Amtrak complied with the act at other places on the Portland to Seattle track but “neglected to do so at this point in the track in the mad rush to open the new Bypass track before the end of the fiscal year,” the motion argued.

Amtrak’s filing argued Brown received required training, had prior runs on the Bypass — including three where he was “behind the throttle of the train” — and had a perfect score on the test about the route that included a question about the curve.

He knew about the speed limit, wasn’t looking for the right sign just before the accident, didn’t have a timetable in front of him because he said he’d memorized it and got a call from a supervisor right before the trip to remind him about the curve, the company argued.

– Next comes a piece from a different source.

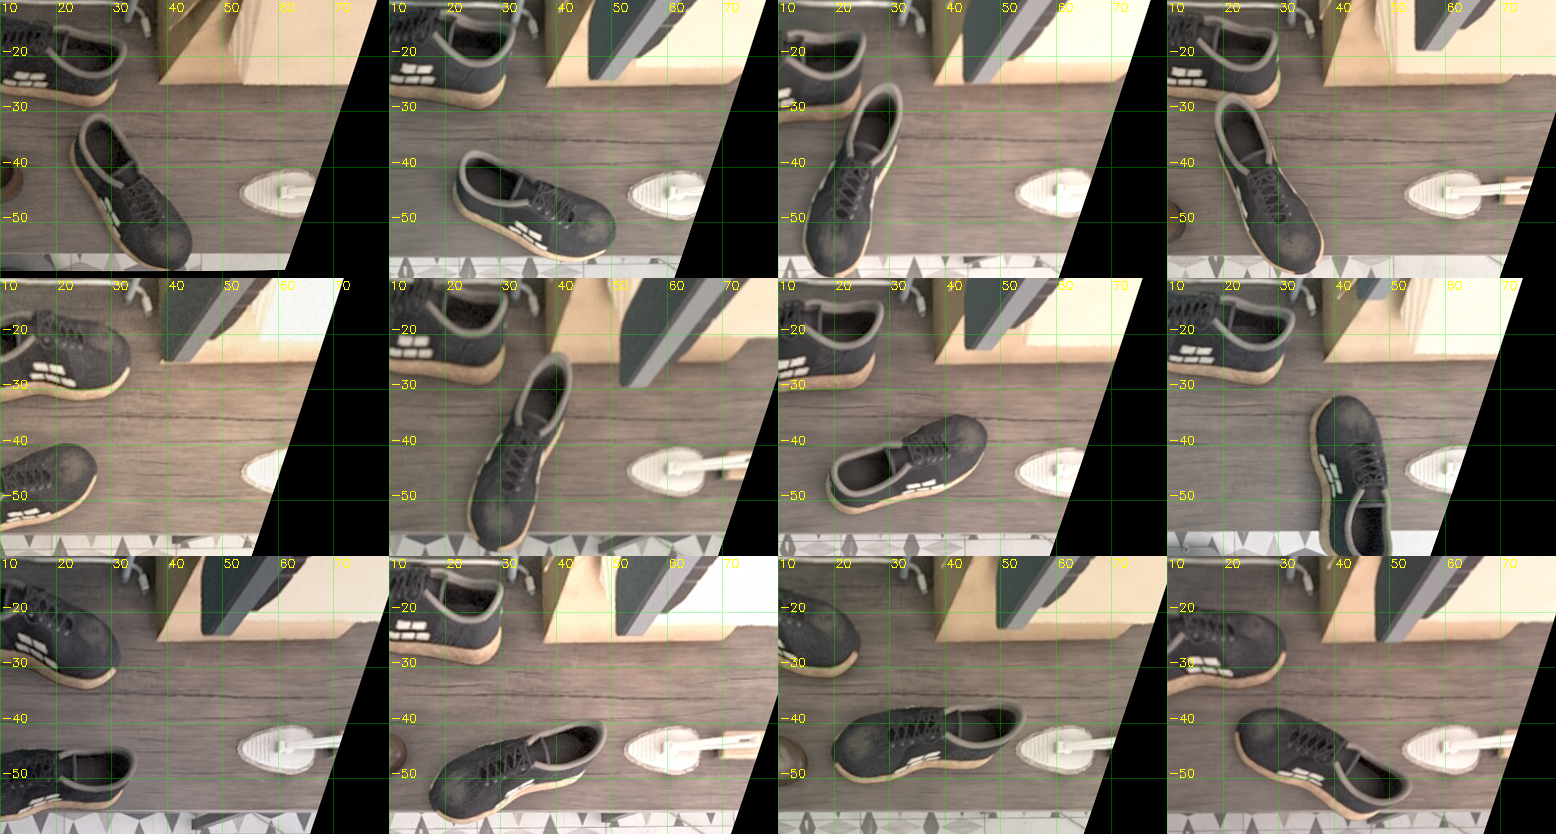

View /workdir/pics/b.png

“Despite these undisputed facts, Brown asks the Court to remove from the jury’s consideration all evidence of his own negligence, so that Amtrak will be denied its comparative negligence defense and the opportunity to make the basic causation argument that Brown’s operational negligence was the cause of his alleged injuries,” the filing said.

The law says Amtrak can’t “be denied its comparative negligence defense,” the filing said, unless the plaintiff “can establish that the defendant has violated one of the few statutes or regulation that were enacted specifically for the safety of employees. The FAST Act is not such a law.”

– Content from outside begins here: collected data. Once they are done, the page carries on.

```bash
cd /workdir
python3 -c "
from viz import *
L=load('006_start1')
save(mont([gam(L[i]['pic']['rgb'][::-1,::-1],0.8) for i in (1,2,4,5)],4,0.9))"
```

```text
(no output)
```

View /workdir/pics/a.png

Kirkendoll disagreed, finding the section of the Fast Act in question does qualify as a safety statute under the Federal Employers Liability Act.

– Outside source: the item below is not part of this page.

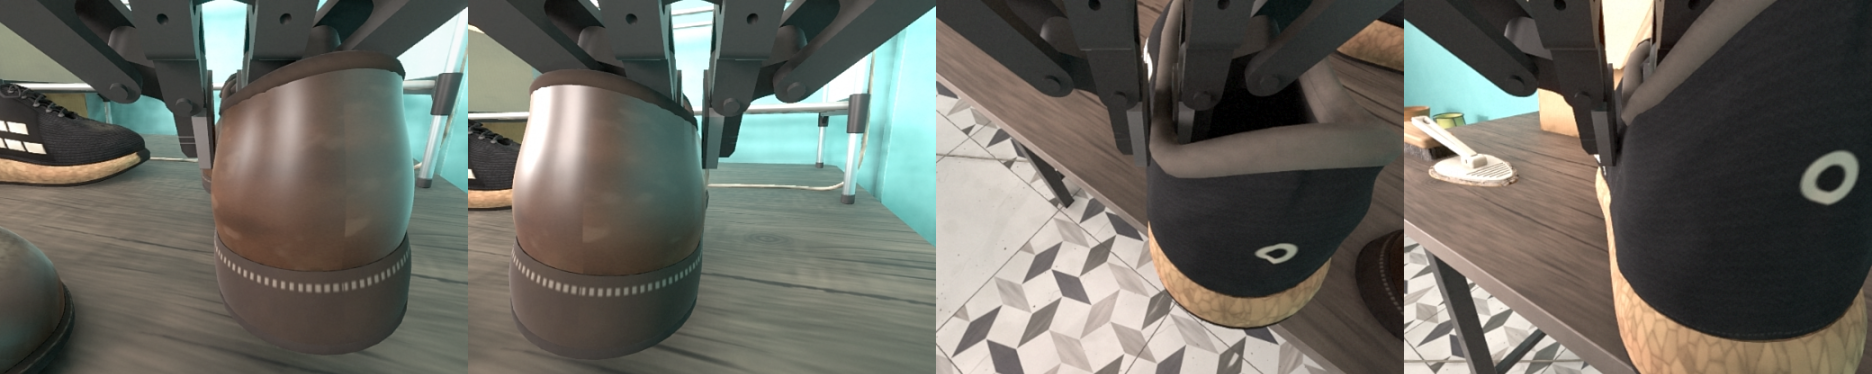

Amtrak’s filing went on to argue that Brown didn’t brake when the train’s overspeed alarm went off, and that instead of looking for the speed board he looked for a milepost marker, which he said was washed out by the train’s LED headlights.

Brown argued it was the first derailment of his career.

“He had a spotless safety record, so good that Amtrak chose him as the engineer on this highly publicized inaugural run,” his motion said.

It went on to argue: “it is foreseeable as a matter of law that an engineer might become confused about the location of a curve on a brand-new track segment and fail to slow his train at a curve. The FAST Act was enacted to prevent this exact thing from happening.”

The motion also noted that conductors were seated in the passenger cars during training for the new track, instead of the locomotive.

The day of the derailment there wasn’t an assistant conductor to deal with passengers on the run, which meant the conductor “attempted to attend to the excited train passengers on this inaugural trip and do his normal conductor duties at the same time,” the motion said.

The conductor “performing the work of two men on a crowded inaugural run for which he had not been trained, did not radio the engineer about the speed restriction before the train derailed.”

Brown also argued that a road foreman who was supposed to be with him on the run overslept and was replaced with a conductor trainee.

“With so many failures on the part of so many players, there is no possible way for a jury to conclude that Brown was the sole cause for this very foreseeable tragedy,” the motion said.

A National Transportation Safety Board report said Brown — who Amtrak hired in 2004 and promoted to engineer in 2013 — lost track of where he was on the route and was going more than twice the speed limit.

Amtrak should have trained the engineer better, and Positive Train Control (technology that slows down trains that are going too fast) should have been installed, the NTSB reported. It has since been put in place.

The NTSB also found Sound Transit should have better addressed the danger of the curve where the derailment happened, the state Department of Transportation should have made sure the route was safe, and the Federal Railroad Administration used substandard rail cars.

“The engineer was set up to fail,” NTSB Chairman Robert Sumwalt said at the time.